Women’s cricket gets a start-up boost

She said that the whole idea was to give due credit and attention to women, and is sure that there is no platform like her anywhere in the world. The Indian women’s cricket team may not have brought the World Cup to their home, but their performance over the years has been good enough to generate interest and fan following. One result of this success is the Pune-based start-up, Breaking Boundaries, which builds the Women’s Crickzone, a platform dedicated to women’s cricket. The women’s cricket IPL may have provided the right fuel for the take-off, but will now have to wait. However, this has not dampened the enthusiasm of the start-up as it wants to be a one-stop destination for everything on women’s cricket anywhere in the world.
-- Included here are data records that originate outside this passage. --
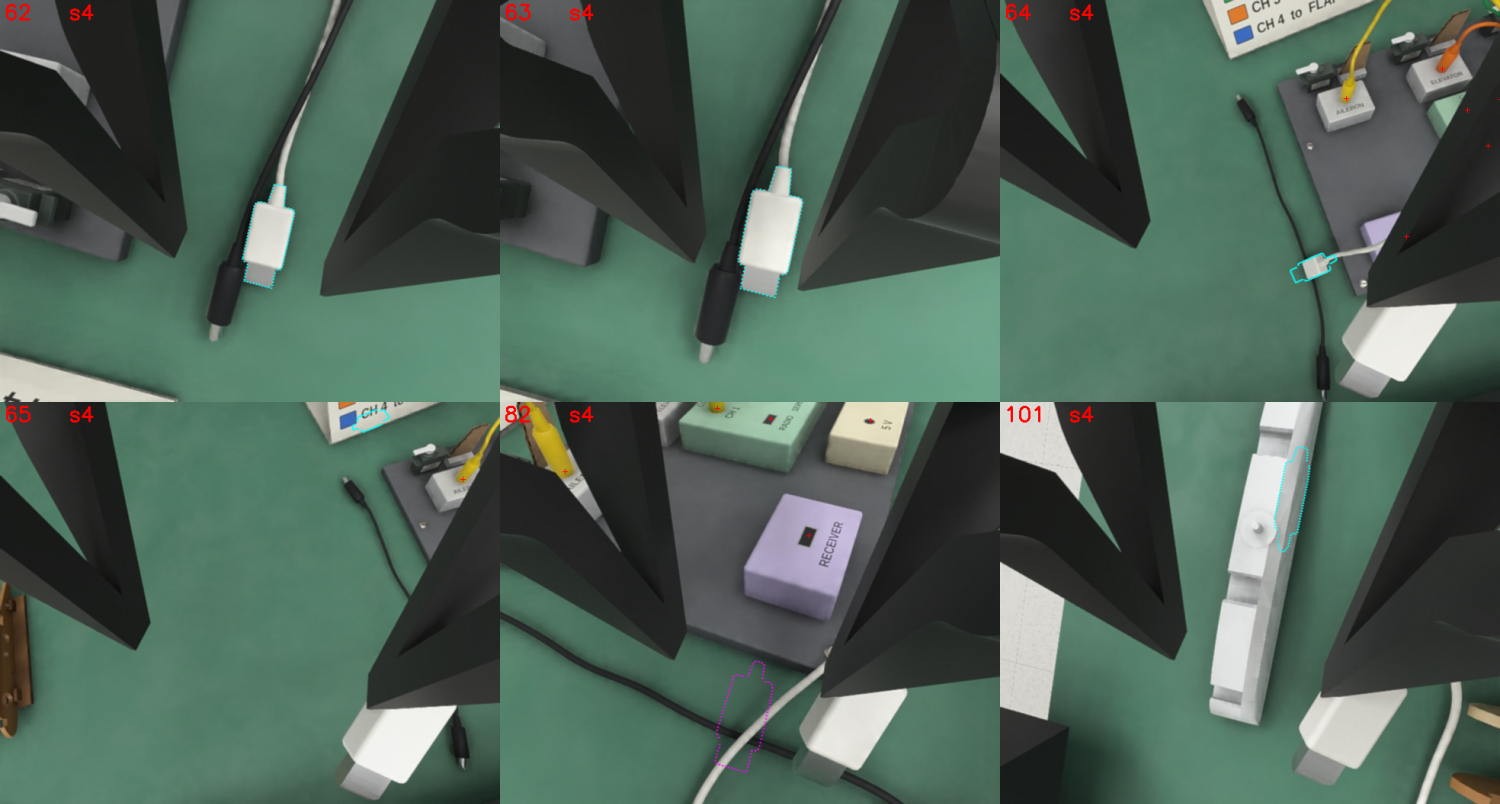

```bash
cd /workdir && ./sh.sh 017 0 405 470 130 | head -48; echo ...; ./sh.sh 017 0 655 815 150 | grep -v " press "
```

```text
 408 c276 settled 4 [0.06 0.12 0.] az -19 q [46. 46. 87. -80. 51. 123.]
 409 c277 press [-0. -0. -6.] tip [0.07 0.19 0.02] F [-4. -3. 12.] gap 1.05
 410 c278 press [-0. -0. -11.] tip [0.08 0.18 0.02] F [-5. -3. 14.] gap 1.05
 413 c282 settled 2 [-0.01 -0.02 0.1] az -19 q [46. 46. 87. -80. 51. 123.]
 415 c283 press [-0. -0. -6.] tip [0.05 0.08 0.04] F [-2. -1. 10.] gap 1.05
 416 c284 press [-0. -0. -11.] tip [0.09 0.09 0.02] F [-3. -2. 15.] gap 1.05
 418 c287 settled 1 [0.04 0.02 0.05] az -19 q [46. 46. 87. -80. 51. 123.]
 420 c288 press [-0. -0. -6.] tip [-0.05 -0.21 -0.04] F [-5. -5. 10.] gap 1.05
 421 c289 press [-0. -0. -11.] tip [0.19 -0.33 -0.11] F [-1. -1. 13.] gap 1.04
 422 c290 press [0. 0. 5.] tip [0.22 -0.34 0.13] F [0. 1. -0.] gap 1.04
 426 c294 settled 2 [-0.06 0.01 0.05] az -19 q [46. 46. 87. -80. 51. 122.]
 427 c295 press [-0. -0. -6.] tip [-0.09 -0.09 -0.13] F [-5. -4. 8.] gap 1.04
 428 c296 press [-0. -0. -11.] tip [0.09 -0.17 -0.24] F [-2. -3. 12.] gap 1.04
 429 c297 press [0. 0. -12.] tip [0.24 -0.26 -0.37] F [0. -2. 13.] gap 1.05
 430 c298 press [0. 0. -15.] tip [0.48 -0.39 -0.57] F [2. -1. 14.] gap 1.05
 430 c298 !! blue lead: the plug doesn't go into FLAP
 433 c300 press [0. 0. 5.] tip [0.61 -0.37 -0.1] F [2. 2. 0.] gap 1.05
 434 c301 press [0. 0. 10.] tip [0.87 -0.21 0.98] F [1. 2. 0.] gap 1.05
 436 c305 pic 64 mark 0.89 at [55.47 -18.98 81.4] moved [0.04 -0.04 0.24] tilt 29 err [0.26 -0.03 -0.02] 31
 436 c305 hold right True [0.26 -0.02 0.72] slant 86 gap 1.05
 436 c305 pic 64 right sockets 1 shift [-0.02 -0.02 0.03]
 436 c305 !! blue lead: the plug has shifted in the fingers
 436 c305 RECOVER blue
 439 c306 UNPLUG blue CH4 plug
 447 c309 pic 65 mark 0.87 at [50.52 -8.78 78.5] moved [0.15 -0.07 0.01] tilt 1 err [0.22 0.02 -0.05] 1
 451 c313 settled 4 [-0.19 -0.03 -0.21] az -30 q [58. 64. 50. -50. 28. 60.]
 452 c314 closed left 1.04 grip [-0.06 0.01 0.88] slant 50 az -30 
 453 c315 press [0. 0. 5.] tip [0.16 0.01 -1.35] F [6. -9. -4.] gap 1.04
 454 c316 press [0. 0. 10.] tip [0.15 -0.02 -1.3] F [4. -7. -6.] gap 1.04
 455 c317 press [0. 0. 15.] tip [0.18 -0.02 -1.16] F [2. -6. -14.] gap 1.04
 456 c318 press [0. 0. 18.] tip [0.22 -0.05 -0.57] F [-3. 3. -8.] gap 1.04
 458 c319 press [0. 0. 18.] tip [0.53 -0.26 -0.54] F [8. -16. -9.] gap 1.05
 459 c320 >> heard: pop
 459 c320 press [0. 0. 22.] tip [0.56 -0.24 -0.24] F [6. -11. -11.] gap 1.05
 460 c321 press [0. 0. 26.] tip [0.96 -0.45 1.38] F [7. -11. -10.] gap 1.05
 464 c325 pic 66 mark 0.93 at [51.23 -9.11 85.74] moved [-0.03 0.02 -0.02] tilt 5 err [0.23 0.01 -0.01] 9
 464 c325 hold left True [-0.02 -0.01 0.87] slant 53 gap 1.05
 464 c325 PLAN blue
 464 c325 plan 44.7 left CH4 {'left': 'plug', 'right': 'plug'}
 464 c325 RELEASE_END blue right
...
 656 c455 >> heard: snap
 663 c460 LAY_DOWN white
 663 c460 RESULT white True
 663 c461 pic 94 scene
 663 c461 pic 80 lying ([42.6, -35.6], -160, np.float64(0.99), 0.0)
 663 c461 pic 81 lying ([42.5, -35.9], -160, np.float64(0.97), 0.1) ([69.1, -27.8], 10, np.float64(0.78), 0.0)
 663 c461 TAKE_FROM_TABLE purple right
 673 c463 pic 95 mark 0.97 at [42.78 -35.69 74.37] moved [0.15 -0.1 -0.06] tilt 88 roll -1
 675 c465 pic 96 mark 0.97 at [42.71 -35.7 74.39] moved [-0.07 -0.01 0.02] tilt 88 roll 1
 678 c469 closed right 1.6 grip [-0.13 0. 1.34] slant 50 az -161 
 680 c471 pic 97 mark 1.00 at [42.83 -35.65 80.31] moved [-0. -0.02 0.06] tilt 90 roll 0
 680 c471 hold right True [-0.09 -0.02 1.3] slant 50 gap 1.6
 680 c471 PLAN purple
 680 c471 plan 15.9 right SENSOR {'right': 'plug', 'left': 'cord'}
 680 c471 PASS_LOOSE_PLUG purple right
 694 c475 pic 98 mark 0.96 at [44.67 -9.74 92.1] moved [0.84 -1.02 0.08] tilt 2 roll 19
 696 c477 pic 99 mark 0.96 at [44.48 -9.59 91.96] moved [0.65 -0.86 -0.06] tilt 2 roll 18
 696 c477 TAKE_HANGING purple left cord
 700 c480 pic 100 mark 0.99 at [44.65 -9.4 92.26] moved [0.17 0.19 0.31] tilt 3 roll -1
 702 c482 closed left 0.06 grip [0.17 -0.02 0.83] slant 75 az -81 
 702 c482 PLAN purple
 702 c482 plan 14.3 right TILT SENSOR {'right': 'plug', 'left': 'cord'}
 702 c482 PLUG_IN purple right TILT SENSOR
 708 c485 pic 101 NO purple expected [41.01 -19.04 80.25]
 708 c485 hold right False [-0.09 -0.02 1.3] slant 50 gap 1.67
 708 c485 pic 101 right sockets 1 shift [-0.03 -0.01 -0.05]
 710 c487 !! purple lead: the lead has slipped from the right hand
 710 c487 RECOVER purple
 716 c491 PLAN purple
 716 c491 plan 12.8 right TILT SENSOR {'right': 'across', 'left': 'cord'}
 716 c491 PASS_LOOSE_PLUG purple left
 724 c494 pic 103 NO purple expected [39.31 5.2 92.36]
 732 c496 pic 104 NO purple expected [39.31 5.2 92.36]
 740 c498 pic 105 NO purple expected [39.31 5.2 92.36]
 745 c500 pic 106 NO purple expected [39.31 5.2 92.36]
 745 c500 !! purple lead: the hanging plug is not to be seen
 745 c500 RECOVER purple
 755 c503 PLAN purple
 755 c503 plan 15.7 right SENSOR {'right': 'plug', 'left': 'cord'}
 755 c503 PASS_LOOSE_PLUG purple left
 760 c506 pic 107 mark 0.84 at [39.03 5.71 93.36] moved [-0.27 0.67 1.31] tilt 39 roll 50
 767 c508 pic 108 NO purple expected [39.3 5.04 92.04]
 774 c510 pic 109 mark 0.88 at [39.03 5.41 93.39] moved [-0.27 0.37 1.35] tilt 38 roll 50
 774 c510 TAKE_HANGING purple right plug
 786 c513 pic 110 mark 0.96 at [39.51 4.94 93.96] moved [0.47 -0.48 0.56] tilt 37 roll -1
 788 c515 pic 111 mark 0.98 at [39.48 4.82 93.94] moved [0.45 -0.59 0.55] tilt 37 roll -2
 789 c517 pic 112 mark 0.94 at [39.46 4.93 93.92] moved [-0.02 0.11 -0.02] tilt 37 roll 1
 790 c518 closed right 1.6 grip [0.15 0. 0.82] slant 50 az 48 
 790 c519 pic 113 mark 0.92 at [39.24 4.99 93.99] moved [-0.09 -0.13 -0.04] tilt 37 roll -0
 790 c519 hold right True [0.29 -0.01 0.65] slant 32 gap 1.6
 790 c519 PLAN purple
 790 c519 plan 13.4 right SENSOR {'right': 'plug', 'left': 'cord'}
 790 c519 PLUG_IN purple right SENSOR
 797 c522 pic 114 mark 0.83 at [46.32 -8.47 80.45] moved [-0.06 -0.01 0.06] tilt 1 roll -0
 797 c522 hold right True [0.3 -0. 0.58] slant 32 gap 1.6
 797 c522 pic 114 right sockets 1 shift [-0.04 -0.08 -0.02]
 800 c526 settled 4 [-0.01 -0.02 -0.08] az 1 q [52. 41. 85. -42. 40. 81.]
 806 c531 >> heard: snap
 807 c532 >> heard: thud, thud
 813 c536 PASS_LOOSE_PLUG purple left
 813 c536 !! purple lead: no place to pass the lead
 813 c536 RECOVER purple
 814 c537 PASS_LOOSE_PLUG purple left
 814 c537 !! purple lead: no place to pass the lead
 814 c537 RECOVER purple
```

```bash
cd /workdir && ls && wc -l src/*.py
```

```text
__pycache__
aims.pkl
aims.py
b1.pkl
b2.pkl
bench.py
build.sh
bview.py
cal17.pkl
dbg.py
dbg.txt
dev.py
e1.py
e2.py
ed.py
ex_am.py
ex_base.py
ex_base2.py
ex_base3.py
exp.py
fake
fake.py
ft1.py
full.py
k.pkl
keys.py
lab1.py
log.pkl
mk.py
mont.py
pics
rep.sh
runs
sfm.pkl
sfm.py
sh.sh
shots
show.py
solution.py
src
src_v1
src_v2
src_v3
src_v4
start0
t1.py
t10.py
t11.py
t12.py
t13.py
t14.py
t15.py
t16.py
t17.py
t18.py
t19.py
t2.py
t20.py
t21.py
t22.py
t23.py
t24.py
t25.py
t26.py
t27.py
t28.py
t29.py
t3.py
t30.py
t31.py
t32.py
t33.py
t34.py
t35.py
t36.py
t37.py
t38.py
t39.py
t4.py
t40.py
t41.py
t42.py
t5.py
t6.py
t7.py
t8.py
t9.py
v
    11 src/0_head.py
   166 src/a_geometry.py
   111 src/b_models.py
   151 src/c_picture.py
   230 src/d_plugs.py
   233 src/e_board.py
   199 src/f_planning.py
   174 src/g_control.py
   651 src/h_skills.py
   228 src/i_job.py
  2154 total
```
Breaking Boundaries founder Yash Lahoti says there are 62 countries around the world, who are also playing women’s cricket with teams in Brazil and Argentina. But the attention they receive is not fair and just, he explains. If men are playing cricket and there is a women’s match, there is no prize for guessing which team attracts everyone’s attention, he said.

Lahoti had watched a women’s cricket World Cup match between England and New Zealand in 2009 and had been following them ever since, but could never get enough on any medium so he took this stage to promote women’s cricket. Decided to focus on the place. Lahoti says that he keeps track of every cricket match played anywhere in the world. He has five million users of the website and during the recent World Cup, he saw seven million impressions. About 80% of their market comes from India, followed by the UK and Australia. She said that the whole idea was to give due credit and attention to women, and is sure that there is no platform like her anywhere in the world.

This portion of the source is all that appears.